February 13, 2019 | Posted by Marc Morrison
Tales of Vesperia: Definitive Edition

The original Tales of Vesperia was one of my gaming white whales when it originally was released on the Xbox 360. I got the game and played around half of it but then got overwhelmed with all the side content and lost where I was even supposed to go in the game. Thankfully that didn’t happen again as I played this version but you can clearly tell this s a game from a somewhat different era.

From a story perspective, I think Vesperia is one of the best Tales games, but I haven’t played every single one of them, so perhaps my opinion is moot. First, the thing I like about this game is that aside from one main character, all have normal names. Yuri, Rita, Estelle, Judith, these are all names that are real. It’s none of this Laphicet (Berseria), Sorey (Zesteria), or Muzet (Xillia) crap. The only questionable name in the game is Karol, for a male character, and that’s not even that bad in the grand scheme of things.
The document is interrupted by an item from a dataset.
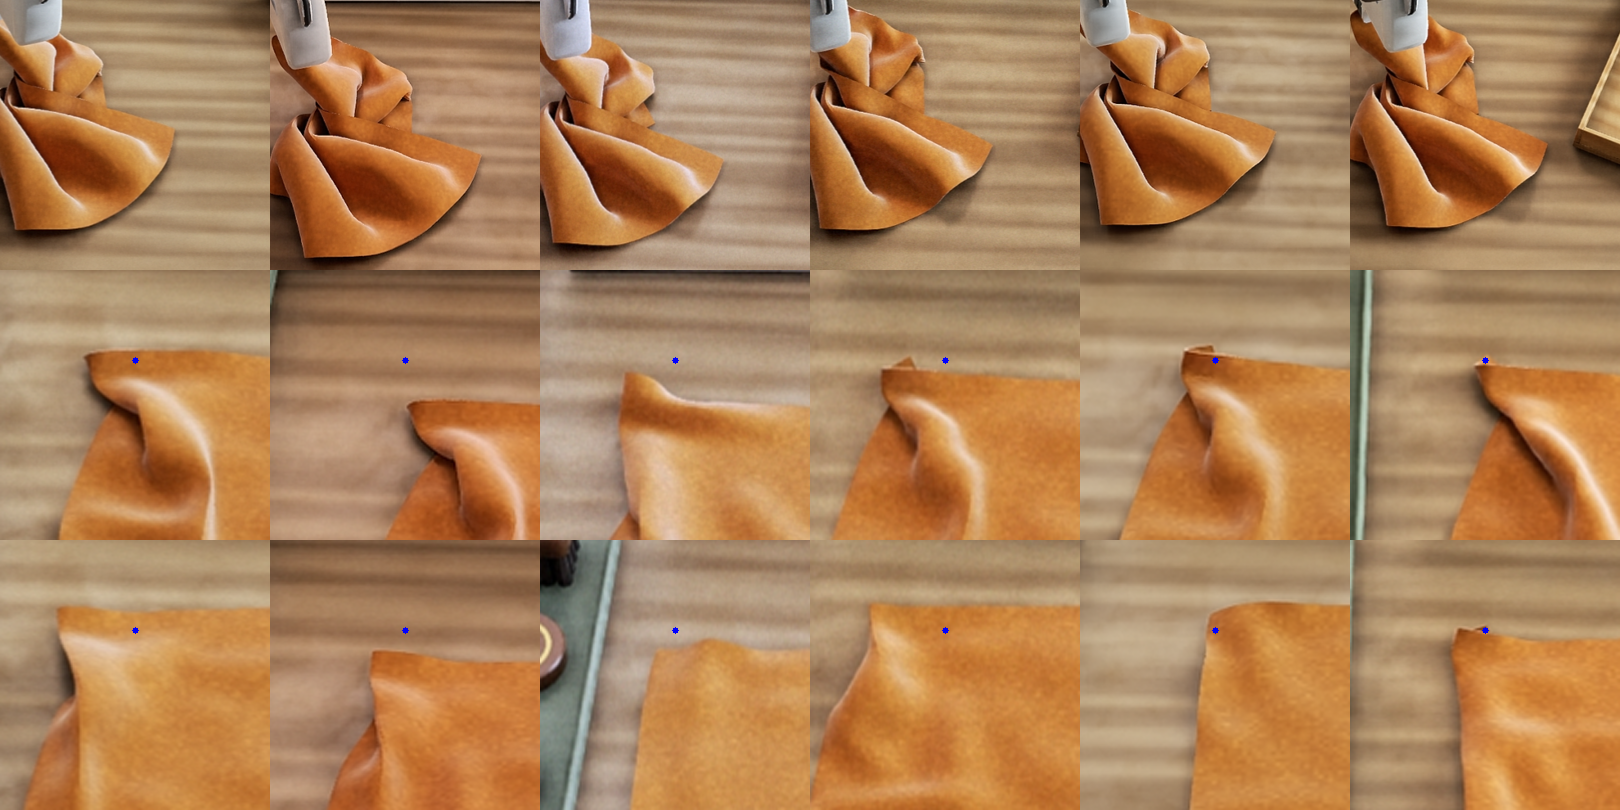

As for the actual story, it’s pretty solid. Yuri is a pretty classic anti-hero but is still heroic. He joins up with Estelle, a princess with a lot of power, Karol, a young hunter, Rita, a talented mage, and Judith, a dragon rider, and they all have some adventures.

To be honest, the actual plot of Vesperia is a tad schizophrenic. You’re introduced to bad guys, take them out, and then an even worse bad guy shows up who reveals he was pulling the strings for a while. That’s not to say it’s bad at all, it just meanders for a while and takes a really long time to get going.

The combat is probably one of the ways the game hasn’t aged that well. You have a melee attack button and an arte (magic) button. You can change the properties of these attacks by holding on a direction. So holding up on the analog stick means you’ll do upward attacks. This works for artes also, but you can select whichever arte you want in the menu.

The reason the combat hasn’t aged that well is the presentation. You are in a 3D combat environment but generally locked to a 2D plane when it comes to attacking. There is a button that you hold to activate 3D movement, so you can run around the level, but then this disables your directional attacks.

This feels weird! I say that in bold to get this point across. You’re either locked to the 2D plane where enemies can (and do) gang up on you from all sides, or you can evade them by running around but then you don’t have access to as many powerful attacks. It just feels really strange to actually play.

There are two other systems that make this game seem like it’s from a different time: the map and the inventory.

As far as the map goes it is barely helpful. There’s only an overworld map, which only tells you visitable locations. It doesn’t tell you where you need to go to start the next story point. There is an in-game journal to kind of bring you up to speed if you’ve lost your place, but it’s not that helpful. There isn’t a dungeon map, or even a basic arrow telling you where to go, which would have been helpful.

Along that, there is a quirk with the inventory system. You can only hold 15 of any consumable item at once. So, let’s say you to buy every Life Bottle (Phoenix Down) from the store, you can’t because you can only hold 15. Once you beat the game, you have the option to boost your inventory up, but this is still a pretty bad system.

One system I did like in the game how you gain new skills and level up. Your weapons will have various skills on them like “Guard” or “Backstep” that will become available to use while the weapon is equipped. You will also gain proficiency in the skill as you battle. Eventually, you can learn the skill which means you can then equip a different weapon but still keep that skill.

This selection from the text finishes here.